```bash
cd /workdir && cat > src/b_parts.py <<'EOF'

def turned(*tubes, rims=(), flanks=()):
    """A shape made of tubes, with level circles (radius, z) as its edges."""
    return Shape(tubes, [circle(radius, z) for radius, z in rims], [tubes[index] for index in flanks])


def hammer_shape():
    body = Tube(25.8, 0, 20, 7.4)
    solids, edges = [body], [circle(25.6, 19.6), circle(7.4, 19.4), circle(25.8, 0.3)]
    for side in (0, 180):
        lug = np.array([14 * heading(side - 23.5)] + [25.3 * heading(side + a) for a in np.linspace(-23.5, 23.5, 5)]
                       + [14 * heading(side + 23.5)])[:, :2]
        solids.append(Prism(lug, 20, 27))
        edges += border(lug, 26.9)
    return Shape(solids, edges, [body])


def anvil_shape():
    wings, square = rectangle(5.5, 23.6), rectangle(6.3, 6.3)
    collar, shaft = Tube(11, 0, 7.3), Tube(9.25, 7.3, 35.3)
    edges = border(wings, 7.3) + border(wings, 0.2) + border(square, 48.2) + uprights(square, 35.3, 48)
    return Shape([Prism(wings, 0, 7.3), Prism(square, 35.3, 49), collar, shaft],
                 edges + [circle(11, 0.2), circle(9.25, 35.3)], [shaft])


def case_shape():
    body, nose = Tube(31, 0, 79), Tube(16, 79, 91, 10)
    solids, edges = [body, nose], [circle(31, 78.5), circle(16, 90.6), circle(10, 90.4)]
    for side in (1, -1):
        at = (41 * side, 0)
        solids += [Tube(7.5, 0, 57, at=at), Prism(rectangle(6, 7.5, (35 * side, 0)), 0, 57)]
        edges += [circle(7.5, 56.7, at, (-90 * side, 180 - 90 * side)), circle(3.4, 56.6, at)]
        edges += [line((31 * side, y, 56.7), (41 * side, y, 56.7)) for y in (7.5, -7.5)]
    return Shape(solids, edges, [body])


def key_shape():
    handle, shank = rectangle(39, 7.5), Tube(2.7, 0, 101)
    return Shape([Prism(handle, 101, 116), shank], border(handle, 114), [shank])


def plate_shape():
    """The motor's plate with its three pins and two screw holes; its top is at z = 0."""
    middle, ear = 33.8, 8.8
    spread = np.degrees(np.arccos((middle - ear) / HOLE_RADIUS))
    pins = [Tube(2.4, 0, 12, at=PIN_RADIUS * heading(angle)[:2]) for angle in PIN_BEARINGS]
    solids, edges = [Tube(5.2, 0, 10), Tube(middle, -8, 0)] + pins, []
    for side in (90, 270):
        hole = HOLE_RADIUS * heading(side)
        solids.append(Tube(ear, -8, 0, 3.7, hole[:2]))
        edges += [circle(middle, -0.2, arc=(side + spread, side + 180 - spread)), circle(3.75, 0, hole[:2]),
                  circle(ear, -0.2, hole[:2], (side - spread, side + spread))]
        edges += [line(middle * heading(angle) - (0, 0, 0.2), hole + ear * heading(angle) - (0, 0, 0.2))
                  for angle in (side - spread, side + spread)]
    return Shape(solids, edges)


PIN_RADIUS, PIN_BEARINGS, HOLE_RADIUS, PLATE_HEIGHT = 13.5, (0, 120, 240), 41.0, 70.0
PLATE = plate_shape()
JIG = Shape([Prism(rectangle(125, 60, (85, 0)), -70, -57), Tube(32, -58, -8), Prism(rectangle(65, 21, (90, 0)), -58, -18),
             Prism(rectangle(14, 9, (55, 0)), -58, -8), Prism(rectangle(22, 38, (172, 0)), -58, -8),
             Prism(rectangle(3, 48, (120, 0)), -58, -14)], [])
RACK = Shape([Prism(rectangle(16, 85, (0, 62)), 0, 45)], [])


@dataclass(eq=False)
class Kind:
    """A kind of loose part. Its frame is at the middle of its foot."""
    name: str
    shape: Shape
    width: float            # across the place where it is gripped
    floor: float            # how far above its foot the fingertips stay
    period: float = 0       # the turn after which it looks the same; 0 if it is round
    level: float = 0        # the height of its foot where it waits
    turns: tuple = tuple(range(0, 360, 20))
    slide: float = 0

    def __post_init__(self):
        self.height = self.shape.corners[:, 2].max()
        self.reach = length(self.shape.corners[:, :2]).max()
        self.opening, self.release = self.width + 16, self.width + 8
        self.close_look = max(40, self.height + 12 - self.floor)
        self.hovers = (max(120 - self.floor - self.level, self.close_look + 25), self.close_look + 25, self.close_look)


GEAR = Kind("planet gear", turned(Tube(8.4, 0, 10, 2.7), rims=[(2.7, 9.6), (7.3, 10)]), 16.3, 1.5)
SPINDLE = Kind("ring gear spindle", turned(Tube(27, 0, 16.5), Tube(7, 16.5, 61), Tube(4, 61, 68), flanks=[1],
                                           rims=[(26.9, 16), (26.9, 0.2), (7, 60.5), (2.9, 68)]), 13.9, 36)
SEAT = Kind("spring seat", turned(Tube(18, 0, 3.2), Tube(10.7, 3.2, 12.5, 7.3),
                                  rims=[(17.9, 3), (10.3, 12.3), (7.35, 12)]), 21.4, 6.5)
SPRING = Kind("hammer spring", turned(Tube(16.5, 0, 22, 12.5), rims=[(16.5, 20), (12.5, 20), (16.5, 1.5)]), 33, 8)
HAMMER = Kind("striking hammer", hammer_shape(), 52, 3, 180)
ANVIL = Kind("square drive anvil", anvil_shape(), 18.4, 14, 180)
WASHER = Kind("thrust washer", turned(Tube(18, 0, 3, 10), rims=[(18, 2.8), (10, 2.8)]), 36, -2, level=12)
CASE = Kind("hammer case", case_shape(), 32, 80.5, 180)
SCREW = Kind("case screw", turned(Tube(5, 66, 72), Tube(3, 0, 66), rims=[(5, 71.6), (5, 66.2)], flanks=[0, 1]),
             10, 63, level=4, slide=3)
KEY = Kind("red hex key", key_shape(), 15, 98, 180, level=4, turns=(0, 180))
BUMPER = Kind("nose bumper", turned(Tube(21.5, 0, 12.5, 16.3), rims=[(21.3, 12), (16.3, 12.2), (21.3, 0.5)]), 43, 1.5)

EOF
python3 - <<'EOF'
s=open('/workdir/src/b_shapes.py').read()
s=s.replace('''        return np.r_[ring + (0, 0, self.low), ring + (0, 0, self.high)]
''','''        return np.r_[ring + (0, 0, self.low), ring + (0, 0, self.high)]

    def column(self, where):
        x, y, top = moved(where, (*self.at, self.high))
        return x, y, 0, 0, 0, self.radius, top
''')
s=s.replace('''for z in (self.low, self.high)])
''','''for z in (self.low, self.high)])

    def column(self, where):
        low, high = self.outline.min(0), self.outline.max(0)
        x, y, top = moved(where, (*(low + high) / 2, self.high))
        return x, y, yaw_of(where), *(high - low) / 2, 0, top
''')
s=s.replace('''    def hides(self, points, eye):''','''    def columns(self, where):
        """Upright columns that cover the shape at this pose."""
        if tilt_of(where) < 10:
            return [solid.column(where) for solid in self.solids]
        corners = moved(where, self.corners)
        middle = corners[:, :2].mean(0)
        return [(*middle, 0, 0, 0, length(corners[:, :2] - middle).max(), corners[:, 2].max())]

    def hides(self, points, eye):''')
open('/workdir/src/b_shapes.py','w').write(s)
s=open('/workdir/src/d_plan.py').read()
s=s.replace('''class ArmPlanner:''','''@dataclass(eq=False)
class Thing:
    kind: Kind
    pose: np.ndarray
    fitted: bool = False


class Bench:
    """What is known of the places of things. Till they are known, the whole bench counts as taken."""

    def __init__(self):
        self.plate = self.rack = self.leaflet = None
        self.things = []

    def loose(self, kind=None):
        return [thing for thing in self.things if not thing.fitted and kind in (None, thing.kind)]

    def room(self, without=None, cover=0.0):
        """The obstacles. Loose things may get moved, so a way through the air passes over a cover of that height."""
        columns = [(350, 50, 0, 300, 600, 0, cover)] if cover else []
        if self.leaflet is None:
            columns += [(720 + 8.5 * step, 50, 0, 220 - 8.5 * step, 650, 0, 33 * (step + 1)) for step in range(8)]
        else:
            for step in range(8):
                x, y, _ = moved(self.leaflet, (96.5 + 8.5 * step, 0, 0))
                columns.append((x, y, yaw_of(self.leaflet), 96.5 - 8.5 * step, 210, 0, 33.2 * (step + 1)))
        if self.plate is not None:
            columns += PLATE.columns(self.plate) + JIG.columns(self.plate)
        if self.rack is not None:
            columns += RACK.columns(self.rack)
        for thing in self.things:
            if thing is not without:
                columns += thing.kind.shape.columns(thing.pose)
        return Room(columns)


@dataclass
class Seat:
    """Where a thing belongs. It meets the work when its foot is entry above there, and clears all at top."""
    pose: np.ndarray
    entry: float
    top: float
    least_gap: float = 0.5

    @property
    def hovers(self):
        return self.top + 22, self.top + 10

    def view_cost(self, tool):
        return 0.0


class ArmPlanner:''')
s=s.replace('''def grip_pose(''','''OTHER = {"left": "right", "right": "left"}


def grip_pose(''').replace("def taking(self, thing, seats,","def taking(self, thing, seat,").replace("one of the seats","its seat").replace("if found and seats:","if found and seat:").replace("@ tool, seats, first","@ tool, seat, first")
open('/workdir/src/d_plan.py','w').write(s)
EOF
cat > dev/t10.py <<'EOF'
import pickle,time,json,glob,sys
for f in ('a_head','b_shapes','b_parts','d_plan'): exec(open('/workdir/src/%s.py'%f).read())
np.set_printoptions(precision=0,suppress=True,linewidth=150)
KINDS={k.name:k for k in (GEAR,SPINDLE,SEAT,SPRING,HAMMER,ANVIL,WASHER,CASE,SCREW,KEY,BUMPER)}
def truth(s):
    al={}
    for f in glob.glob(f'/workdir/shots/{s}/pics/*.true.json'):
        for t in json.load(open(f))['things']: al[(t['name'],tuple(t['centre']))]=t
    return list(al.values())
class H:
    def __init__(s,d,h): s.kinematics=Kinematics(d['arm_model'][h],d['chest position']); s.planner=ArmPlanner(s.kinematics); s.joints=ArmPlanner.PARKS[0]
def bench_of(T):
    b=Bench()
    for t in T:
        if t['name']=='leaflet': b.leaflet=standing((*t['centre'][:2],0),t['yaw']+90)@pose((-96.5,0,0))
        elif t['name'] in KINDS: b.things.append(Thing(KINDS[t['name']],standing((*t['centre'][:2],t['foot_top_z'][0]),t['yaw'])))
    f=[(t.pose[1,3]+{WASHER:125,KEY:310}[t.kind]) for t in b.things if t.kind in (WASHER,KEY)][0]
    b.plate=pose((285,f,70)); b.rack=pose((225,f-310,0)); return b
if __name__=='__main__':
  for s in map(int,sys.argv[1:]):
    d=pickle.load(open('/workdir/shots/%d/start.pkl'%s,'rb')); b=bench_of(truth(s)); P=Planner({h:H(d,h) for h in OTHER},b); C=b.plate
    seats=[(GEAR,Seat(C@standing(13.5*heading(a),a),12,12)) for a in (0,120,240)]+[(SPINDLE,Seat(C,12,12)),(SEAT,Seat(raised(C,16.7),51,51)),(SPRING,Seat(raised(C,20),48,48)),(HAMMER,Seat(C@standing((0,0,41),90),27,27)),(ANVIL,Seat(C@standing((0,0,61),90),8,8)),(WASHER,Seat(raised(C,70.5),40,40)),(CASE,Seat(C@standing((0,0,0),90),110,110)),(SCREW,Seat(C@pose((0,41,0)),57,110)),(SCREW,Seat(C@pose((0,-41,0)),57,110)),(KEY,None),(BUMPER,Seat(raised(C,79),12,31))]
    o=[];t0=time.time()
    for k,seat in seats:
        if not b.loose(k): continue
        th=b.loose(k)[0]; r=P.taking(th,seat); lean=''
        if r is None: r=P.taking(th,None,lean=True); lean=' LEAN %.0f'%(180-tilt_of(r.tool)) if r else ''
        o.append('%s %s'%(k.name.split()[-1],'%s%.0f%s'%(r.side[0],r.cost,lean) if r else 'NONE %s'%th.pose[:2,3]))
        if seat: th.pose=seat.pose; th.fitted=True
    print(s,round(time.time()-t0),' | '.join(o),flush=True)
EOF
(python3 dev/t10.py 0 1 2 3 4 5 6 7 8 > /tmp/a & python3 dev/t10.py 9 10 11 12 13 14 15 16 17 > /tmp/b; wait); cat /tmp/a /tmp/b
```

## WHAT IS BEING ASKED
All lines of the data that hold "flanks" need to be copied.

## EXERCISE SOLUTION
def turned(*tubes, rims=(), flanks=()):
    return Shape(tubes, [circle(radius, z) for radius, z in rims], [tubes[index] for index in flanks])
SPINDLE = Kind("ring gear spindle", turned(Tube(27, 0, 16.5), Tube(7, 16.5, 61), Tube(4, 61, 68), flanks=[1],
SCREW = Kind("case screw", turned(Tube(5, 66, 72), Tube(3, 0, 66), rims=[(5, 71.6), (5, 66.2)], flanks=[0, 1]),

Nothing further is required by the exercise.